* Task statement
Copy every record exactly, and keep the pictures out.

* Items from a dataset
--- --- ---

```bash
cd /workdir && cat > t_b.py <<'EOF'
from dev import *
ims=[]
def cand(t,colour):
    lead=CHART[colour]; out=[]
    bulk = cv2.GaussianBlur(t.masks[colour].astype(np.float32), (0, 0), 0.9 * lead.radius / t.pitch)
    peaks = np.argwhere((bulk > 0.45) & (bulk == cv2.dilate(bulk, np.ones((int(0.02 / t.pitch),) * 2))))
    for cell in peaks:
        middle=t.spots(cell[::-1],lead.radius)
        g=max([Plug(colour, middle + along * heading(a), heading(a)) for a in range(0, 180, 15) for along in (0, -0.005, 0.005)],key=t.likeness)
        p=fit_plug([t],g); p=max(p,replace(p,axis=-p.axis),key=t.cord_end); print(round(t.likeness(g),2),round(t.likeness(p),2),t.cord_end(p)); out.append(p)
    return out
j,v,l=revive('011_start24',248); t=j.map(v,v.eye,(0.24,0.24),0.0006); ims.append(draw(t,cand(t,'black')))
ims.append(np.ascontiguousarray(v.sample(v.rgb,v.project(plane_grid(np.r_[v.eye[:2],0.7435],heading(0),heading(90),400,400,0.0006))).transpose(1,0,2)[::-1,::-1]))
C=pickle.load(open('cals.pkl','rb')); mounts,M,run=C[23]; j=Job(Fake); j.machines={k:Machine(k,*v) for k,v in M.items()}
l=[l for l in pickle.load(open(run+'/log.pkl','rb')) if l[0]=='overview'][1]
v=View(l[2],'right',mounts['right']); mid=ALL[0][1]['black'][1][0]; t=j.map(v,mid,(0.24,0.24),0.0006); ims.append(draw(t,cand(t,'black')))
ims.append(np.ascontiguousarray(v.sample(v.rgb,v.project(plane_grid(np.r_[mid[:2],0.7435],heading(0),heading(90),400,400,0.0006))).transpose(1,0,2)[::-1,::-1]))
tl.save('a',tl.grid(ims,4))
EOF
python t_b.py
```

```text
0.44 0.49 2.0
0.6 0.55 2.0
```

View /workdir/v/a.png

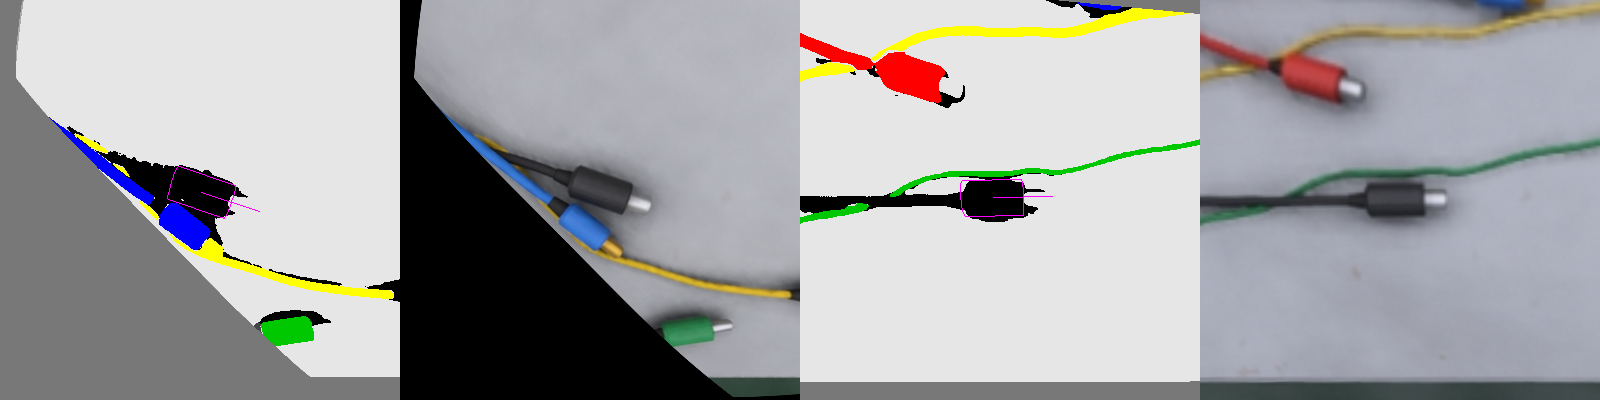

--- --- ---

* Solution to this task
```bash
cd /workdir && cat > t_b.py <<'EOF'
from dev import *
ims=[]
def cand(t,colour):
    lead=CHART[colour]; out=[]
    bulk = cv2.GaussianBlur(t.masks[colour].astype(np.float32), (0, 0), 0.9 * lead.radius / t.pitch)
    peaks = np.argwhere((bulk > 0.45) & (bulk == cv2.dilate(bulk, np.ones((int(0.02 / t.pitch),) * 2))))
    for cell in peaks:
        middle=t.spots(cell[::-1],lead.radius)
        g=max([Plug(colour, middle + along * heading(a), heading(a)) for a in range(0, 180, 15) for along in (0, -0.005, 0.005)],key=t.likeness)
        p=fit_plug([t],g); p=max(p,replace(p,axis=-p.axis),key=t.cord_end); print(round(t.likeness(g),2),round(t.likeness(p),2),t.cord_end(p)); out.append(p)
    return out
j,v,l=revive('011_start24',248); t=j.map(v,v.eye,(0.24,0.24),0.0006); ims.append(draw(t,cand(t,'black')))
ims.append(np.ascontiguousarray(v.sample(v.rgb,v.project(plane_grid(np.r_[v.eye[:2],0.7435],heading(0),heading(90),400,400,0.0006))).transpose(1,0,2)[::-1,::-1]))
C=pickle.load(open('cals.pkl','rb')); mounts,M,run=C[23]; j=Job(Fake); j.machines={k:Machine(k,*v) for k,v in M.items()}
l=[l for l in pickle.load(open(run+'/log.pkl','rb')) if l[0]=='overview'][1]
v=View(l[2],'right',mounts['right']); mid=ALL[0][1]['black'][1][0]; t=j.map(v,mid,(0.24,0.24),0.0006); ims.append(draw(t,cand(t,'black')))
ims.append(np.ascontiguousarray(v.sample(v.rgb,v.project(plane_grid(np.r_[mid[:2],0.7435],heading(0),heading(90),400,400,0.0006))).transpose(1,0,2)[::-1,::-1]))
tl.save('a',tl.grid(ims,4))
EOF
python t_b.py
```

```text
0.44 0.49 2.0
0.6 0.55 2.0
```

View /workdir/v/a.png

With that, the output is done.